Intervista Flash: District 13

Immagine di District 13 District 13 è il nome di un nuovo progetto che va ad inserirsi nella multiforme e tumultuosa scena metal italiana. Jerico ha intervistato per voi i ragazzi del gruppo: sentiamo cosa hanno da dire!

 

Visto che siete alla prima intervista in questo sito, perché non presentate ai nostri lettori quando ed in che modo avete iniziato il vostro percorso nel mondo underground?

Jon Wild (cantante dei District 13): Ho suonato in diverse band e ho preso parte a numerosi progetti a Londra. I District 13 si sono riuniti per la prima volta quando Richard Vanderpuije (basso) e Asen Milushev (batteria) stavano cercando un cantante / chitarrista con cui iniziare un nuovo progetto. Al momento stavo lavorando a un progetto video di industrial metal, ma volevo creare un progetto live con una band. Sono stata l'ultima persona che ha fatto l'audizione e ci siamo trovati benissimo, sia musicalmente che a livello personale. Abbiamo tutti background molto diversi, ma sembravamo avere una grande connessione mentre suonavamo insieme. Mi è sempre piaciuto scrivere canzoni e all'inizio avevo alcune canzoni da provare. Molto rapidamente siamo riusciti a mettere insieme 12 brani per il nostro album di debutto "Soma", pubblicato lo scorso anno (2019). Abbiamo avuto una chiara direzione fin dall'inizio nel voler fare musica che fosse pesante ed energica, pur essendo molto melodica allo stesso tempo. Abbiamo iniziato a suonare in molti club di Londra come il Dublin Castle, Big Red, Underbelly, New Cross Inn e molti altri. Dopo aver inviato alcune demo ai promotori del festival Hills of Rock (Bulgaria), siamo stati invitati a suonare quando Judas Priest e Iron Maiden erano gli headliner.
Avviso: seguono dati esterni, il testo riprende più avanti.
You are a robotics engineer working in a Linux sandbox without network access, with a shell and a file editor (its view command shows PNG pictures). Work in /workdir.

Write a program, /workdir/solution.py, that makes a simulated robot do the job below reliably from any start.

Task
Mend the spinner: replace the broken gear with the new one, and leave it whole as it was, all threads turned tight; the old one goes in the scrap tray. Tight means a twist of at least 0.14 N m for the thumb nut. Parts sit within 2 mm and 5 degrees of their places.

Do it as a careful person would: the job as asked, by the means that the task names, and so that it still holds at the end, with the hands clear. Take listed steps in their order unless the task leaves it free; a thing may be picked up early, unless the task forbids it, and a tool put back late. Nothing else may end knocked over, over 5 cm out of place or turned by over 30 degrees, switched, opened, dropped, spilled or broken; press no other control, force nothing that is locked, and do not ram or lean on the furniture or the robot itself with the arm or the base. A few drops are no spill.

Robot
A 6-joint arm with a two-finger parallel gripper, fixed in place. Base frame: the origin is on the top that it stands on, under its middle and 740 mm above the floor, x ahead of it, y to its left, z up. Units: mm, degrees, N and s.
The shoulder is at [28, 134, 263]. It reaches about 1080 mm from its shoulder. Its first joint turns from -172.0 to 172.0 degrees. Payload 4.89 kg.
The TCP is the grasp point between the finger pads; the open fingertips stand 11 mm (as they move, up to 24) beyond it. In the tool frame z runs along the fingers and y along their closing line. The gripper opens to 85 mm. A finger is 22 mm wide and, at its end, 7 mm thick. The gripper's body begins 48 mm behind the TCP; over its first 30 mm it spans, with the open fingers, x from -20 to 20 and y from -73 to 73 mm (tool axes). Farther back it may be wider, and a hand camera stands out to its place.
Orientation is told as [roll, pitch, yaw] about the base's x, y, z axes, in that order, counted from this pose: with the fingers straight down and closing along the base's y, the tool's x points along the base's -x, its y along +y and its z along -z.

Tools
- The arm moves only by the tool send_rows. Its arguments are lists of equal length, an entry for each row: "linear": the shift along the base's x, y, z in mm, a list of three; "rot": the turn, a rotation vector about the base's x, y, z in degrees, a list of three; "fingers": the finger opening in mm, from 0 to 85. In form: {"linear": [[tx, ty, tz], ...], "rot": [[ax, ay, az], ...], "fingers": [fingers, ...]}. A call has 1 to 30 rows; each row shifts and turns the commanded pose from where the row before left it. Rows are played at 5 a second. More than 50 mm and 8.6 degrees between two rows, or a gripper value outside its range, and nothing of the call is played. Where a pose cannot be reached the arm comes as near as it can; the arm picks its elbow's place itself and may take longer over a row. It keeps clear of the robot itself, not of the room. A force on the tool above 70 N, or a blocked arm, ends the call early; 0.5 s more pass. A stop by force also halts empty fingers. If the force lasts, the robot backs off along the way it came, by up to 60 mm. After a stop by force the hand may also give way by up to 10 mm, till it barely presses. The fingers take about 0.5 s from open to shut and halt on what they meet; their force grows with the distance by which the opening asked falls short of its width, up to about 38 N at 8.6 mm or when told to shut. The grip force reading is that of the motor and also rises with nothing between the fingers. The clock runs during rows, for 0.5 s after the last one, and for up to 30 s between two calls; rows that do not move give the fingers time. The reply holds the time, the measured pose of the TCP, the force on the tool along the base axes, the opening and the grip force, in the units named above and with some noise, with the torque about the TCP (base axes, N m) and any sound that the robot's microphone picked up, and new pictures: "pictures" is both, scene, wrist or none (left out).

Mentre eravamo in Bulgaria abbiamo registrato "Soma" con il tecnico del suono Georgi Stanev. "Soma" ha ricevuto ottime recensioni ed è stato inserito nella top 50 degli album del 2019 di Powerplay Magazine. Abbiamo appena registrato il nostro secondo album con Georgi Stanev e siamo stati invitati a suonare di nuovo al festival Hills of Rock nel 2021.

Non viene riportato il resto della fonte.